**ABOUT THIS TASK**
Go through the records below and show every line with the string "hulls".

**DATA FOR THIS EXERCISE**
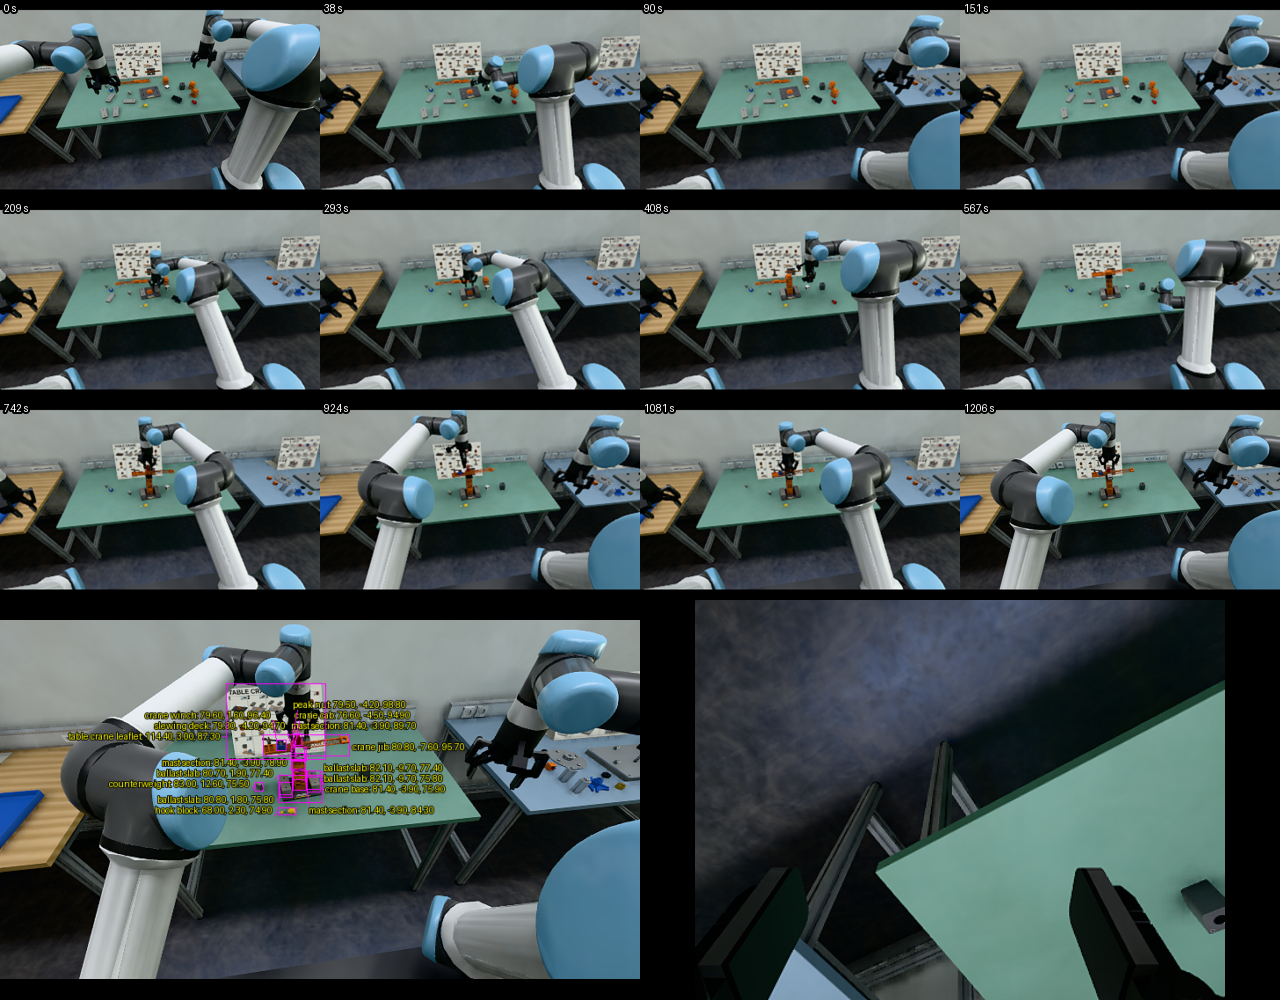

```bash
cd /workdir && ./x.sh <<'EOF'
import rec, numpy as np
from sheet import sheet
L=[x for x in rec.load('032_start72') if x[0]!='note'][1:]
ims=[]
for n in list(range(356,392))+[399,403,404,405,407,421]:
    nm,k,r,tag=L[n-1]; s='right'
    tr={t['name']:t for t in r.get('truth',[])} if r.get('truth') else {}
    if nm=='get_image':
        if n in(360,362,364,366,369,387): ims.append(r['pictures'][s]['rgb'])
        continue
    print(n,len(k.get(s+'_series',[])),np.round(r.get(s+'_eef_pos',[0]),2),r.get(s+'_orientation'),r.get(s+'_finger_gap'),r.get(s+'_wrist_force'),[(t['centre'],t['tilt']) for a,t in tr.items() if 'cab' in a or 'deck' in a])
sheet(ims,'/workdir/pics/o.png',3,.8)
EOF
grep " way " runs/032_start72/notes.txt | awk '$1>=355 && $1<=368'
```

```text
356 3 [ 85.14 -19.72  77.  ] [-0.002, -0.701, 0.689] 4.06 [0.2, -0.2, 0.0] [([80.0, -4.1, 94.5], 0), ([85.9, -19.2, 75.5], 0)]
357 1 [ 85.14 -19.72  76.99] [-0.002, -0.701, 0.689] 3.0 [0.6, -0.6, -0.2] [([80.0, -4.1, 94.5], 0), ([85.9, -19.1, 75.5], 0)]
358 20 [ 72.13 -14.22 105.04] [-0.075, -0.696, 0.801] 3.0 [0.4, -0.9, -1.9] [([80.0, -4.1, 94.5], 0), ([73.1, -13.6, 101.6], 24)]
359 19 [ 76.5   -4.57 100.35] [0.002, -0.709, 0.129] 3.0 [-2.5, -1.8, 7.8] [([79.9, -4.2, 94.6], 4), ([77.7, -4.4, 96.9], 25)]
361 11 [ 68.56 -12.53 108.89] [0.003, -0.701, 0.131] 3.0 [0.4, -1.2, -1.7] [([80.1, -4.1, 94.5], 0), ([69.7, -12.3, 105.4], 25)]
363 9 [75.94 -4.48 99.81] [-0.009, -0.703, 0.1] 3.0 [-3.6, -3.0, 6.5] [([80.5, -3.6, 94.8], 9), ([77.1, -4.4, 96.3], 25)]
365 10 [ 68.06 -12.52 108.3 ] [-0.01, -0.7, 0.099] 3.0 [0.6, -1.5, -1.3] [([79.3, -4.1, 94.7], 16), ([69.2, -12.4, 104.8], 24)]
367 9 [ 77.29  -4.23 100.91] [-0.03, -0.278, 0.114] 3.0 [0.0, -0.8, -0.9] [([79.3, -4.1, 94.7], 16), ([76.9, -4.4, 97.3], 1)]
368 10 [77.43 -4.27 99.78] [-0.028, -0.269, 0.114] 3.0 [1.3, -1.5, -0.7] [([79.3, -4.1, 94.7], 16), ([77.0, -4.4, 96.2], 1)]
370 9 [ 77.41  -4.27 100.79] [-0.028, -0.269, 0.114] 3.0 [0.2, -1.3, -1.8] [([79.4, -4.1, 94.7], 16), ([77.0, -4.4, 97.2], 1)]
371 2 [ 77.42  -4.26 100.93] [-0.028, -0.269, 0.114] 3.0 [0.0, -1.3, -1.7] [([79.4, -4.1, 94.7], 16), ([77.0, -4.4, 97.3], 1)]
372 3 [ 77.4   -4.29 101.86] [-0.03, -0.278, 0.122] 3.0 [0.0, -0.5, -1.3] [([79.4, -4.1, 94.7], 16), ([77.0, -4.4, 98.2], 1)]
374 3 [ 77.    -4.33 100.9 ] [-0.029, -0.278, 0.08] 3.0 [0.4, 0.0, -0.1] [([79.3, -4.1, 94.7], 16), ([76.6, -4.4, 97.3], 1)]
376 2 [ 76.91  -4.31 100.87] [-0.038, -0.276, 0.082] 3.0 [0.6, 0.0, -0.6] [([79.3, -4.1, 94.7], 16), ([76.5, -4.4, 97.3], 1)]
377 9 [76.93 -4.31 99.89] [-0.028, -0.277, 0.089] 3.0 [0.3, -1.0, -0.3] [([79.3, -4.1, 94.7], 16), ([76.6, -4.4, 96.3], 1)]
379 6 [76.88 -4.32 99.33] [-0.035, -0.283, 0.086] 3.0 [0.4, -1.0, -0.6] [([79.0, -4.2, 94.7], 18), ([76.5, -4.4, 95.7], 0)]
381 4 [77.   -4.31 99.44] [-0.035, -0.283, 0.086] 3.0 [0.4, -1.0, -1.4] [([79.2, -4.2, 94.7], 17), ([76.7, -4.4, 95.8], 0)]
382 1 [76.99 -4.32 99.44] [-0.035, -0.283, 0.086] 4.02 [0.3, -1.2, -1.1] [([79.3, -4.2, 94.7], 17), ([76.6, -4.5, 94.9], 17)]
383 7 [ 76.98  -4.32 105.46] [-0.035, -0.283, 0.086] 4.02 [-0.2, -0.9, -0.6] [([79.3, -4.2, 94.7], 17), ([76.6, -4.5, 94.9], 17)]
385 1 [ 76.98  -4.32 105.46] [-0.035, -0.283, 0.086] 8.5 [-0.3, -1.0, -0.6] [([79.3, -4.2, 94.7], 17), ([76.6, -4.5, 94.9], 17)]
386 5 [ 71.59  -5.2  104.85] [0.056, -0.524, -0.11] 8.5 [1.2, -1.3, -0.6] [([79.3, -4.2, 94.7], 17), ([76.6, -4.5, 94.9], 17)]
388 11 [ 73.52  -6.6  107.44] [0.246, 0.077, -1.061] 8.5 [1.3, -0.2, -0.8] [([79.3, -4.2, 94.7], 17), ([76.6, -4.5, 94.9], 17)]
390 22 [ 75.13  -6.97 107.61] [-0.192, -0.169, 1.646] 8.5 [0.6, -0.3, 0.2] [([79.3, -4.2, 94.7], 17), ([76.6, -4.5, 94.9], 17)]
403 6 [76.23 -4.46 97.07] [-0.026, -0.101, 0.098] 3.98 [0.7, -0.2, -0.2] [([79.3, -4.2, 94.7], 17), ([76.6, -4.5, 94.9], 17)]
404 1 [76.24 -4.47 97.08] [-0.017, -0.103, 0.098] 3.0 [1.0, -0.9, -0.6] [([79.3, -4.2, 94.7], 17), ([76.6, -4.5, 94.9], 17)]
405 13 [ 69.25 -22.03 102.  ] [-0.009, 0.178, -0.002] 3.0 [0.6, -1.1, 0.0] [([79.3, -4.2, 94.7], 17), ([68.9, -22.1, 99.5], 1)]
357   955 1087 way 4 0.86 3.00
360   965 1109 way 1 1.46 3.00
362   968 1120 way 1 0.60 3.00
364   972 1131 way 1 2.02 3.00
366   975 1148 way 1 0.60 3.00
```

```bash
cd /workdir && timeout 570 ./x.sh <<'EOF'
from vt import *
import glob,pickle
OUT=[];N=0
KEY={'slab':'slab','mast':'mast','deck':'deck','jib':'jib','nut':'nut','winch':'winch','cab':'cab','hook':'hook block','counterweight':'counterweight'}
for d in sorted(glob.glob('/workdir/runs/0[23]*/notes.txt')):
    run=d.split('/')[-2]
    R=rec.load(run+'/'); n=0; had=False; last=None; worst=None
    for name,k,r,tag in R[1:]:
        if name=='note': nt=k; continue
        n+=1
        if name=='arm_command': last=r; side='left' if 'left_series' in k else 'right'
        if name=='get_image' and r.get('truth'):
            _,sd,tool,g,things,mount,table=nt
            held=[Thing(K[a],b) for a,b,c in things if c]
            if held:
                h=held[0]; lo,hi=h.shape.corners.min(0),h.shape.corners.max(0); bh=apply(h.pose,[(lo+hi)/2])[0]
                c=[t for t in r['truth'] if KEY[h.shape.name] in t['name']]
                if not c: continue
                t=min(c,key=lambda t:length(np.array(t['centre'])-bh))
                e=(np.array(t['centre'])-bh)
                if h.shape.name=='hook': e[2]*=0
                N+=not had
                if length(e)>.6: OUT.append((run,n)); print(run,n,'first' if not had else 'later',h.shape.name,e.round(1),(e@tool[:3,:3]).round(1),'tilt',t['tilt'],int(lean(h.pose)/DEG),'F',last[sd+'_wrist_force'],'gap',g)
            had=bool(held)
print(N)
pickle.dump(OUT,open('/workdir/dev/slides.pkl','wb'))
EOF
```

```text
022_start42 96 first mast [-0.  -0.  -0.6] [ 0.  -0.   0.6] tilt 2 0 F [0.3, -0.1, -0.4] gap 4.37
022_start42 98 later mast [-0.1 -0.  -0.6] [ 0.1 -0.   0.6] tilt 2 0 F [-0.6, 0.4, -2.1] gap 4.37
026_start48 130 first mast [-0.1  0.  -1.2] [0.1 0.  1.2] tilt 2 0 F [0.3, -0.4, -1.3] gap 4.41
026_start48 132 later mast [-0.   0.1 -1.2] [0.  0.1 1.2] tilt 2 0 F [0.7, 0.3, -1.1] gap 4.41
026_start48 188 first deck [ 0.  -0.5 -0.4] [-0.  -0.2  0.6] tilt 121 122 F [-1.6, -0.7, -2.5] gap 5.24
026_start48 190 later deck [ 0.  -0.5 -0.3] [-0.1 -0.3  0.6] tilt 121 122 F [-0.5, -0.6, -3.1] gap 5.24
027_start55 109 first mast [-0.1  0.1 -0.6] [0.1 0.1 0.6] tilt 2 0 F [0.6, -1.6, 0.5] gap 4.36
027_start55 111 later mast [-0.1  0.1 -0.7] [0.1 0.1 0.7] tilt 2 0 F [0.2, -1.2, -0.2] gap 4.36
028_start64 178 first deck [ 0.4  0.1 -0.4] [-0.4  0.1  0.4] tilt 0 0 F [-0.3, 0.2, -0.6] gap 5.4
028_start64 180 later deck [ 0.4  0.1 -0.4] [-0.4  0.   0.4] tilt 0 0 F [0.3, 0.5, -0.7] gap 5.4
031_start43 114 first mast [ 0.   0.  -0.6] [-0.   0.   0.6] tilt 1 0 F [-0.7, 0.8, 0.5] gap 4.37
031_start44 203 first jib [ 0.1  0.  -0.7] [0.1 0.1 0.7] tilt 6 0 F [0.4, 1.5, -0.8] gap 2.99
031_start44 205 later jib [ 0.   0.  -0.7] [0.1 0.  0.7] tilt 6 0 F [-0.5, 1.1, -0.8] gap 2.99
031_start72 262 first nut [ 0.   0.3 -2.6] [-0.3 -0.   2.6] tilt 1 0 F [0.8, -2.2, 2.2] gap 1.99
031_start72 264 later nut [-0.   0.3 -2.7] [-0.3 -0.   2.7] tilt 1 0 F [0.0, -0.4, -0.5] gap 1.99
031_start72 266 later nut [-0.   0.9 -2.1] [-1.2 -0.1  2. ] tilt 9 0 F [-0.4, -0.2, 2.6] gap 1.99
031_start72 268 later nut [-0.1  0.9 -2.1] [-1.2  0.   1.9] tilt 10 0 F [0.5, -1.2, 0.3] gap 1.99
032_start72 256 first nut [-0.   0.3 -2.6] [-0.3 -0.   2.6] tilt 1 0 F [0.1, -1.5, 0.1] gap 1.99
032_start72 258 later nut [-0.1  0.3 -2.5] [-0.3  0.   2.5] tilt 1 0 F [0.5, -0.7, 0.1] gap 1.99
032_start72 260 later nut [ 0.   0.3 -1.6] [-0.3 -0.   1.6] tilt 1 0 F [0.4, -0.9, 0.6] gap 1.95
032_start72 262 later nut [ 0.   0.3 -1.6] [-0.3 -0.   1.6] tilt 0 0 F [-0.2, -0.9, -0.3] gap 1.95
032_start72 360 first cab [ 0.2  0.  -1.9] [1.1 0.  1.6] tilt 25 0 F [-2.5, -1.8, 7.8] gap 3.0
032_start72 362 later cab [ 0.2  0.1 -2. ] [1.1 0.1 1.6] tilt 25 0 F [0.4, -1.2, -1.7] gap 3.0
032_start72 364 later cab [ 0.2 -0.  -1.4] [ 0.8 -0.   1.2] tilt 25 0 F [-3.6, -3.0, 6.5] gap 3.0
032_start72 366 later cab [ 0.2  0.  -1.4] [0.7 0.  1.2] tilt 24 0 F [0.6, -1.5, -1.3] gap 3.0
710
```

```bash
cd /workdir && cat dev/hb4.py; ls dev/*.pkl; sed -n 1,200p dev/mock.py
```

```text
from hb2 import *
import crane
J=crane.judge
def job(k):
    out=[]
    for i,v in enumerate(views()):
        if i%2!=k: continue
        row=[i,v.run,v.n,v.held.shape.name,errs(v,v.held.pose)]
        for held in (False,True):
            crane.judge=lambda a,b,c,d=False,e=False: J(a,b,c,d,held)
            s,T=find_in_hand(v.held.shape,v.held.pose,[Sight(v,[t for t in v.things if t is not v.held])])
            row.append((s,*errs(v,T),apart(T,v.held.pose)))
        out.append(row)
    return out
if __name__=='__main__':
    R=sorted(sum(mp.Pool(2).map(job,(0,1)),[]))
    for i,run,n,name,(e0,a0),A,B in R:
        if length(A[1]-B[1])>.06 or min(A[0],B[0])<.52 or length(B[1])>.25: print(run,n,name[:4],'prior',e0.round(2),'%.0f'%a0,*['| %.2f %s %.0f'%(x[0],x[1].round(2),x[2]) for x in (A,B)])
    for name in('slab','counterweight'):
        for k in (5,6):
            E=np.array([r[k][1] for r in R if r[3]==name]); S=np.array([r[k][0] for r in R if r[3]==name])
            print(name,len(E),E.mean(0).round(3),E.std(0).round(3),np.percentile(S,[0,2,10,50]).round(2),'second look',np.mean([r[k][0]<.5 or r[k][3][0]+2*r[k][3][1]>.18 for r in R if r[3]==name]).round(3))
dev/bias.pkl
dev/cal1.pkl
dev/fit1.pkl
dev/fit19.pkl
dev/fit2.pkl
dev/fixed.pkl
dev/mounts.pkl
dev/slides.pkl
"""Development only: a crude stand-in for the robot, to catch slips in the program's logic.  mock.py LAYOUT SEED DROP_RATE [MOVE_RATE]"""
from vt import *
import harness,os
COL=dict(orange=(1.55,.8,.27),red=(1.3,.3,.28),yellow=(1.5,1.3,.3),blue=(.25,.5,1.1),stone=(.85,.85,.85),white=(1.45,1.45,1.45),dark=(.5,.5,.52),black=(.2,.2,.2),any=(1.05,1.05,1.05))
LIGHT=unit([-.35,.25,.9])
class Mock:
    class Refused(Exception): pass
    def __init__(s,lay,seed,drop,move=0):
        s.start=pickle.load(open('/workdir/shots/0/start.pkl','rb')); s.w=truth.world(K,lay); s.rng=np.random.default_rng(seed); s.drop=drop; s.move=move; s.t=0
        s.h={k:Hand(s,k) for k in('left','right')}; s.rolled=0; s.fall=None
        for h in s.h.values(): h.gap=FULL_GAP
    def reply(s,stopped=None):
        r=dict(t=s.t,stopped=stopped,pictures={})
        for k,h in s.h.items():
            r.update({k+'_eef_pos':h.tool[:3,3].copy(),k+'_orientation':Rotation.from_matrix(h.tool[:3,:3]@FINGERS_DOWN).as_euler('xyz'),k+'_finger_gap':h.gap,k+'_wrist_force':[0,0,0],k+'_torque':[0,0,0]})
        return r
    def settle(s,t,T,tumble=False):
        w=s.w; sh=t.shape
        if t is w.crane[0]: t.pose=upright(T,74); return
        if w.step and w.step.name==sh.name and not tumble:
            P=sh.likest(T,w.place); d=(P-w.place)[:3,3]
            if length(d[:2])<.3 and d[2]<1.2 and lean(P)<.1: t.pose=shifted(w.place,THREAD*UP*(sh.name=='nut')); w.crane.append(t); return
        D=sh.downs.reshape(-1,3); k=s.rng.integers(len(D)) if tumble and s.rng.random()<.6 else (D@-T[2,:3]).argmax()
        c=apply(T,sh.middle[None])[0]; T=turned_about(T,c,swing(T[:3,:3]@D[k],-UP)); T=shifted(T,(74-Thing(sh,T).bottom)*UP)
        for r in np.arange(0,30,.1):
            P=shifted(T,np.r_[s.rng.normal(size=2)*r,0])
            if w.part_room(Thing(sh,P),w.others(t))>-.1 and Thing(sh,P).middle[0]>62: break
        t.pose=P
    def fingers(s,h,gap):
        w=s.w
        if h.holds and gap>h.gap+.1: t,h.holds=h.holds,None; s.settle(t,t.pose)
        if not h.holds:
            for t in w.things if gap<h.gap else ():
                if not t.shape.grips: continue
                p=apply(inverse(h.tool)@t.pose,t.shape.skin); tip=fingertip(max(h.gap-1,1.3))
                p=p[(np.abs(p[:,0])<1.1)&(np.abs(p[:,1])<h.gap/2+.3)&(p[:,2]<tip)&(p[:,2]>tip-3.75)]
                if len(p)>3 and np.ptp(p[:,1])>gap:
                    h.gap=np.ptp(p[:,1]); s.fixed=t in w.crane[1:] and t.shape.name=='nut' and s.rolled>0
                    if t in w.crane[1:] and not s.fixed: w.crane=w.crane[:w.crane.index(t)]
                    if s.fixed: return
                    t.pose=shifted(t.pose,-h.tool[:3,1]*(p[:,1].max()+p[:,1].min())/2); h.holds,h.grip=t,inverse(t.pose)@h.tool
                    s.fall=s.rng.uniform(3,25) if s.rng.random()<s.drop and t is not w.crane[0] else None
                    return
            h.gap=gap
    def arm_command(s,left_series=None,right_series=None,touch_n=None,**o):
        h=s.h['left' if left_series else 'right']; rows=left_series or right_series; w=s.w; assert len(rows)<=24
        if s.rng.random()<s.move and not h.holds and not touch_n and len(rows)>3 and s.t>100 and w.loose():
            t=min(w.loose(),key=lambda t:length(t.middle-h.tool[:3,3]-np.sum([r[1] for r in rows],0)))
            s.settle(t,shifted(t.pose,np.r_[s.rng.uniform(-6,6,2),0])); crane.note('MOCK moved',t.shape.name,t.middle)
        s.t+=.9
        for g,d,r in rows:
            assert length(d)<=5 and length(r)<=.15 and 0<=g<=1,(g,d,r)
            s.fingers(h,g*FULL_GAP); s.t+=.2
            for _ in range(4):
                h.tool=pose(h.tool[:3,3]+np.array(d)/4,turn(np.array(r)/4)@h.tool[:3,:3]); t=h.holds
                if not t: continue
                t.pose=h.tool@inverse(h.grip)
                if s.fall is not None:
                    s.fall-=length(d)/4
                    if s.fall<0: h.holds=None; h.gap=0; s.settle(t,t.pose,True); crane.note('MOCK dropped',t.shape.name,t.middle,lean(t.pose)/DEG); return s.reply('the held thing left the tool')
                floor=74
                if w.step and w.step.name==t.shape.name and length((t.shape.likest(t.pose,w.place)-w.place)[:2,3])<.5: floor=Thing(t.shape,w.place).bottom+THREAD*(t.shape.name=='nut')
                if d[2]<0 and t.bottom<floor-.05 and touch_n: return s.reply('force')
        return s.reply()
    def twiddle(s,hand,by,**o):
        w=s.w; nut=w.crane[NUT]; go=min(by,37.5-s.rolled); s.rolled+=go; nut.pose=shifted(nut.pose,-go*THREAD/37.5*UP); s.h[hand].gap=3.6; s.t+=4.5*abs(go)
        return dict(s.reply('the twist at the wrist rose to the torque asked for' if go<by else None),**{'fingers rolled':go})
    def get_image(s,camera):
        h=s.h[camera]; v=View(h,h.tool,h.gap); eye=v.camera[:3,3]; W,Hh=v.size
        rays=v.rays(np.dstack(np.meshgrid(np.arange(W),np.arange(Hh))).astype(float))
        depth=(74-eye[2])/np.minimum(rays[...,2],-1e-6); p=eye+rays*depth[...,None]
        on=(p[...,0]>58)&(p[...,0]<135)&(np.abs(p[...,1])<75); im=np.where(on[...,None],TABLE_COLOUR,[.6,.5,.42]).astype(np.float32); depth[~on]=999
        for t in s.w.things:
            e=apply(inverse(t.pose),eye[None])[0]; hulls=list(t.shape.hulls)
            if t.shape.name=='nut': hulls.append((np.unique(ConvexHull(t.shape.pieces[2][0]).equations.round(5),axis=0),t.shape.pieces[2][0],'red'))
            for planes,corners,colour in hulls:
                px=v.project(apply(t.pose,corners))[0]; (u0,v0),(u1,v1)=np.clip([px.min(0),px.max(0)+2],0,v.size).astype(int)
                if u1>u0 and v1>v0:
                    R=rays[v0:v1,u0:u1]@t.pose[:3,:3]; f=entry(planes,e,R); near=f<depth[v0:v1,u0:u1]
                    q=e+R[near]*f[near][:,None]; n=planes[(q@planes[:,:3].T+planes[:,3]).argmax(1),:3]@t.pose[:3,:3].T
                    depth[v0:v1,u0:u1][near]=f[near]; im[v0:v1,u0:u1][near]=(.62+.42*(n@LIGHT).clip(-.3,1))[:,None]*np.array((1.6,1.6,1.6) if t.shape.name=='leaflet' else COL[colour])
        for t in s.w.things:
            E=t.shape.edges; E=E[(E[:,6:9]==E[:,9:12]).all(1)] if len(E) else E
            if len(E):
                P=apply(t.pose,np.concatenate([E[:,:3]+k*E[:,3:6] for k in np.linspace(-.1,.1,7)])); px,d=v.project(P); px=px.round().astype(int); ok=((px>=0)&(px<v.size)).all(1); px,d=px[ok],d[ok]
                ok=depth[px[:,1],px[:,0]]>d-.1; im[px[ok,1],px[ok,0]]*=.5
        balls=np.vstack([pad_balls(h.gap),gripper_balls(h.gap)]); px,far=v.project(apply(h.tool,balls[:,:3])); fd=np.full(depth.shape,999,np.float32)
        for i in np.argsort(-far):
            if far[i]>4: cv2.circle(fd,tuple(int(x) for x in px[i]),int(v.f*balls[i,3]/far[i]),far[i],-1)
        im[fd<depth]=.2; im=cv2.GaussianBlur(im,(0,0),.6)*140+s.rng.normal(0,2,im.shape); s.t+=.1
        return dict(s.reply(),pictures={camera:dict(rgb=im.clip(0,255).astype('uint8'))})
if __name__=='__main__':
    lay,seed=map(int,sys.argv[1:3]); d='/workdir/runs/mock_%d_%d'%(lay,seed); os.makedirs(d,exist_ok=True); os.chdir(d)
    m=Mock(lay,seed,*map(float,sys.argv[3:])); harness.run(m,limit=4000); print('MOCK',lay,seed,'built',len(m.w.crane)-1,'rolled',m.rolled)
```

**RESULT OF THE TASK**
            e=apply(inverse(t.pose),eye[None])[0]; hulls=list(t.shape.hulls)
            if t.shape.name=='nut': hulls.append((np.unique(ConvexHull(t.shape.pieces[2][0]).equations.round(5),axis=0),t.shape.pieces[2][0],'red'))
            for planes,corners,colour in hulls:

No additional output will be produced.